Fig 1.
SEC profiles showing the formation of HER2-trastuzumab-pertuzumab ternary complex.
A. HER2 is first complexed with trastuzumab Fab and the binary complex elutes earlier than HER2 alone. The purified complex is further complexed with pertuzumab Fab and the ternary complex elutes earlier than the binary complex. The UV absorption is normalized. B. HER2 is first complexed with pertuzumab Fab and the binary complex elutes earlier than HER2 alone. The purified complex is further complexed with trastuzumab Fab and the ternary complex elutes earlier than the dimer. The UV absorption is normalized.
Fig 2.
Brief summary of cryo-EM data processing.
1,032,611 particles were picked automatically and extracted in cisTEM software [28]. Three rounds of 2D classification were carried out and classes with clearer structure features were selected. Representative classes are shown here. A total of 398,409 particles were used in 3D Auto Refine and the final reconstruction was generated. The resolution was determined with FSC cutoff at 0.143.
Fig 3.
Cryo-EM map of HER2-trastuzumab-pertuzumab.
A. Cryo-EM map showing the three components of the ternary complex: HER2 (sky blue), trastuzumab Fab (pink), and pertuzumab Fab (orange). B. Local resolution analysis of the final construction calculated using ResMap. C. Final construction (grey surface) with HER2 (sky blue), trastuzumab Fab (pink), and pertuzumab Fab (orange) fitted in the map. Glycans on HER2 are shown as sticks.
Fig 4.
Overall structure of HER2-trastuzumab-pertuzumab and comparison with HER2-pertuzumab (PDB: 1S78) and HER2-trastuzumab (PDB: 1N8Z) structures.
A. Overall structure of HER2-trastuzumab-pertuzumab. Domain I through domain IV of HER2 are shown in green, teal, cyan, and blue respectively. Trastuzumab Fab and pertuzumab Fab are shown in pink and yellow respectively. The previously proposed pertuzumab-induced new trastuzumab epitope is highlighted in magenta. B. Structure comparison of HER2-trastuzumab-pertuzumab and HER2-pertuzumab. In HER2-trastuzumab-pertuzumab, HER2, pertuzumab and trastuzumab are shown in cyan, yellow and pink respectively. In HER2-pertuzumab, HER2 and pertuzumab are shown in blue and orange respectively.
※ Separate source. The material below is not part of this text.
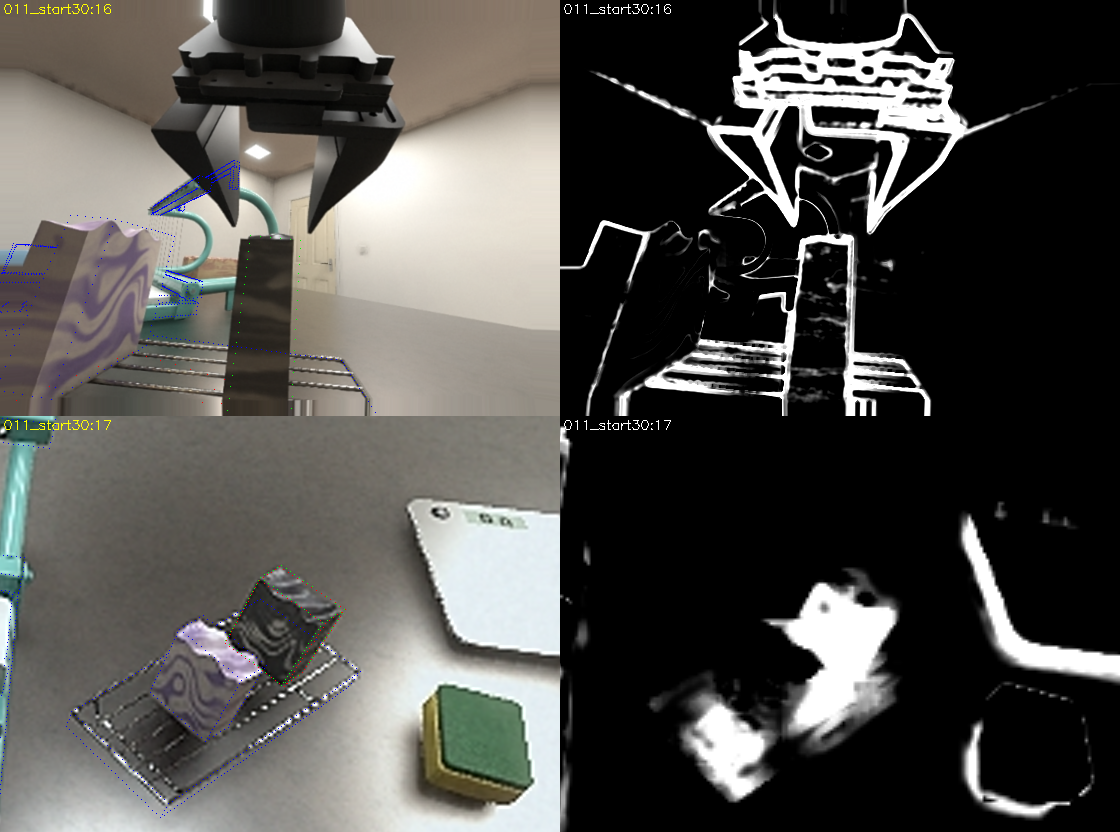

C. Structure comparison of HER2-trastuzumab-pertuzumab and HER2-trastuzumab. In HER2-trastuzumab-pertuzumab, HER2, trastuzumab and pertuzumab are shown in cyan, pink and yellow respectively. In HER2- trastuzumab, HER2 and trastuzumab are shown in blue and magenta respectively. D. Distances between the C-terminus of trastuzumab VL and N-terminus of pertuzumab VL (68.6 Å), between C-terminus of trastuzumab VH and N-terminus of pertuzumab VH (56.2 Å), and between the C-termini of trastuzumab CH1 and pertuzumab CH1 (99.7 Å) were measured. The residues used for measurement are highlighted in spheres. Light chain and heavy chain of trastuzumab Fab are shown in pink and magenta. Light chain and heavy chain of pertuzumab Fab are shown in yellow and orange. The sequences used as nine-residue linkers in TPL bispecific antibody are highlighted in teal (light chain) and blue (heavy chain).
Fig 5.
Schematic representation of bispecific molecules targeting HER2.
A. Bispecific antibody with knob-into-hole Fc. B. Bispecific molecules with engineered hinge region of IgG3. C. Bispecific molecules connected by a dimeric coiled coil.